Non. Je suis très habitué à dessiner des décors, des personnages. Travailler l’expressivité des personnages est très important dans le dessin animé, surtout dans la préproduction, ce que j’ai fait pendant des années. Mais trouver un registre graphique cohérent, ça m’a pris du temps.
Avez-vous eu des retours de vos habituels dessinateurs ?
Oui, mais c’est ce sont des amis, je me demande si c’était sincère ! (rires) Ils m’ont dit que c’était super, mais c’est peut-être n’importe quoi.
Avez-vous dans l’idée de refaire un tel album ?
J’en ai l’envie, mais il faut trouver le temps. La priorité, évidemment, ce sont les séries en cours. J’ai déjà fini le scénario du prochain Corto Maltese, je travaille maintenant sur le prochain Blacksad et aussi sur un nouveau projet chez Dargaud, avec ma femme, Teresa Valero, qui est scénariste aussi. On travaille à quatre mains sur un scénario qui va être dessiné par Antonio Lapone. Ça fait donc pas mal de choses à faire ! Mais après ça, c’est sûr que je retournerai sur un album solo parce que j’adore faire ça.
Avez-vous déjà des idées ?
J’en ai mais elles ne sont pas très développées. Il faut que je me trouve un moment calme sinon c’est impossible. Il faut investir de l’énergie, ce n’est pas seulement du travail, donc il faut s’y mettre en restant isolé des autres projets.

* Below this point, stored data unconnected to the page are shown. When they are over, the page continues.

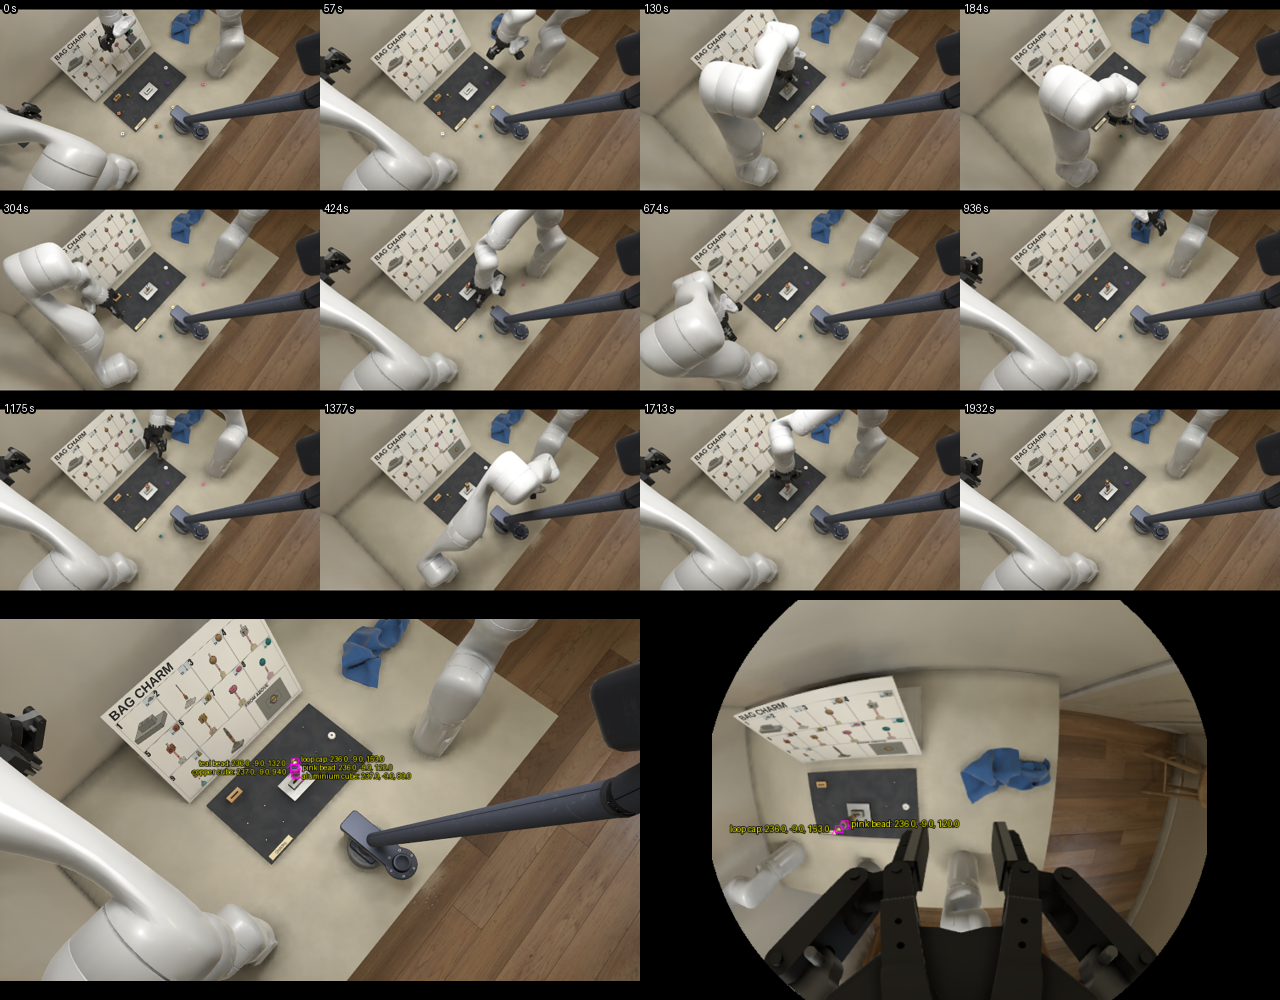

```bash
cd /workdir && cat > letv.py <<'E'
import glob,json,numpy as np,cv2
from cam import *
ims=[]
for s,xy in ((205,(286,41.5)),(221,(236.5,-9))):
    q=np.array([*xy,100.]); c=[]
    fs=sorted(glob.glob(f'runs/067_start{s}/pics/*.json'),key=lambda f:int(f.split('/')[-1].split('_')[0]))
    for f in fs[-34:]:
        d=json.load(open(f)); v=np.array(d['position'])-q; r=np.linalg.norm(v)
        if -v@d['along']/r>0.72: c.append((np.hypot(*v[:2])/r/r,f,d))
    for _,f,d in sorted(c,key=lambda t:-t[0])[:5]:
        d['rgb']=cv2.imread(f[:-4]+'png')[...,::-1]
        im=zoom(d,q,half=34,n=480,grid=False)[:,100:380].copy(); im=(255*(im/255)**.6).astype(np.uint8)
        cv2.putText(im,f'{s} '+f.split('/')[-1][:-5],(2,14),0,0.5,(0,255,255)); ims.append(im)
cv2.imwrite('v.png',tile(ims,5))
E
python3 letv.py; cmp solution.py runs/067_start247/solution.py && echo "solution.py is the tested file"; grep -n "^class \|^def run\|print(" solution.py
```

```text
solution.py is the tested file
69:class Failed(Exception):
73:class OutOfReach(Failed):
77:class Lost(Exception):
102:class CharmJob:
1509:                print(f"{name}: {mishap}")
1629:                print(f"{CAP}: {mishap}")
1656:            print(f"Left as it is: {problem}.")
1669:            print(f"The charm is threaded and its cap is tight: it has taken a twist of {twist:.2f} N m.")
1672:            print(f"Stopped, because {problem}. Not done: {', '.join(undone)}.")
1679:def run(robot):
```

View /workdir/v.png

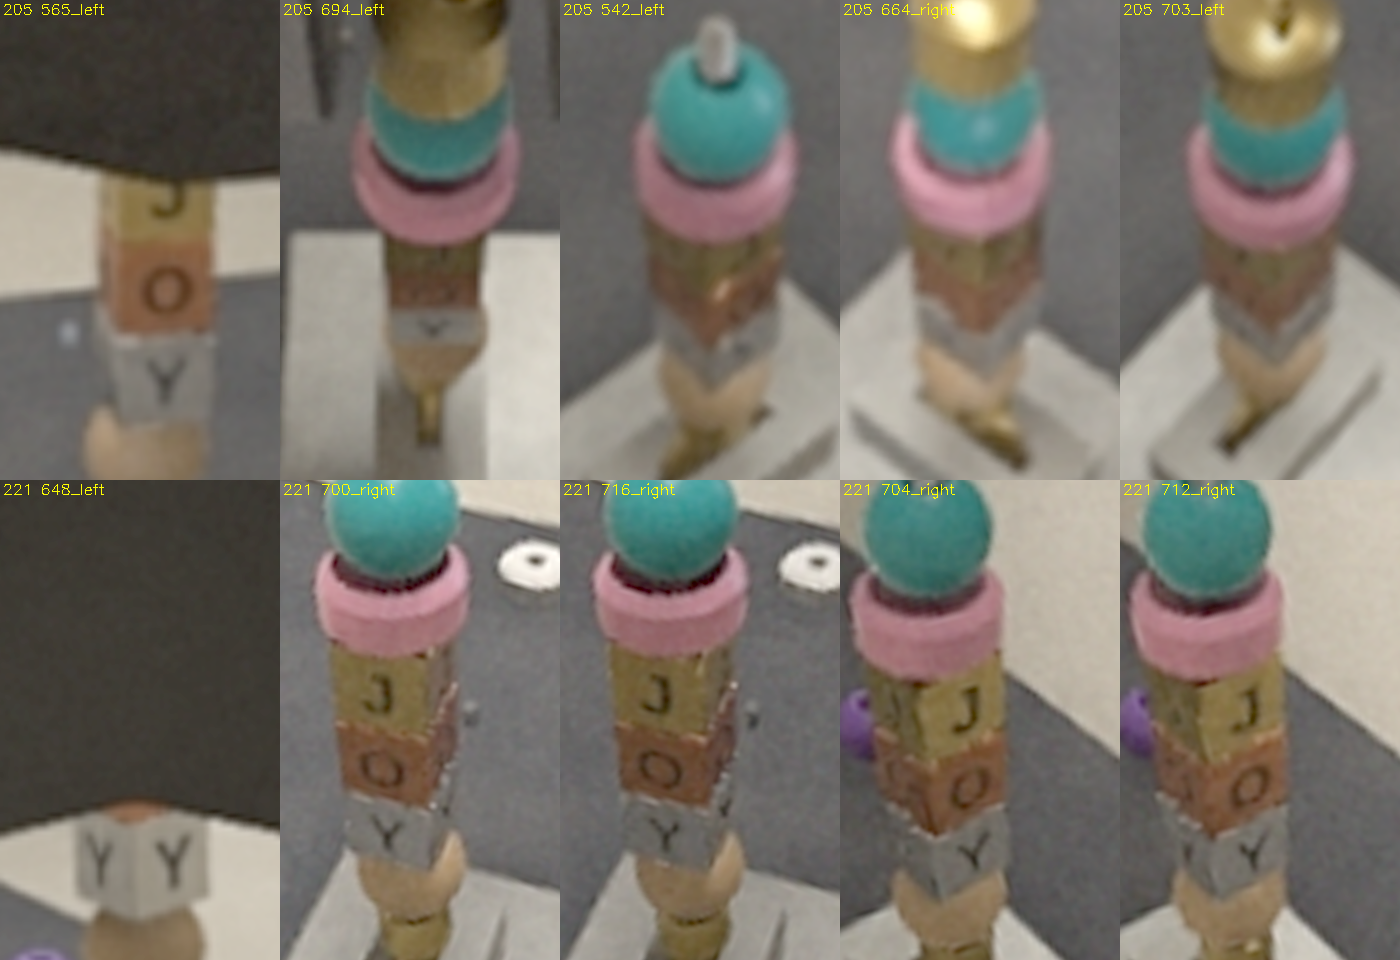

Vous avez un planning bien défini?
Non, parce qu’il y a toujours des compromis, ça ne dépend pas que de moi mais aussi des copains dessinateurs, de l’éditeur aussi.
En plus, vous êtes engagé sur des séries qui sont toujours très attendues, comme le retour de Corto Maltese présenté ici-même l’an dernier.
C’est pour ça que je parle de priorités… c’est surtout un message pour les fans des Blacksad ! (rires) Tout ça donne une visibilité et c’est super. Mais en même temps c’est un travail à ajouter au dessin et à l’écriture. Par exemple, la tournée pour Corto est épuisante. Et ça a pris beaucoup de temps, ce sont des mois où tu dois beaucoup voyager et tout ça. Et faire un tel album, c’est compliqué.
Surtout qu’il doit y avoir un gros travail de recherche, ce n’est pas Madrid…
Si tu imaginais toute la documentation… c’est un sacré boulot !
Alors bonne continuation et merci !
Propos recueillis par Arnaud Gueury.
Interview réalisée le 29 octobre 2016.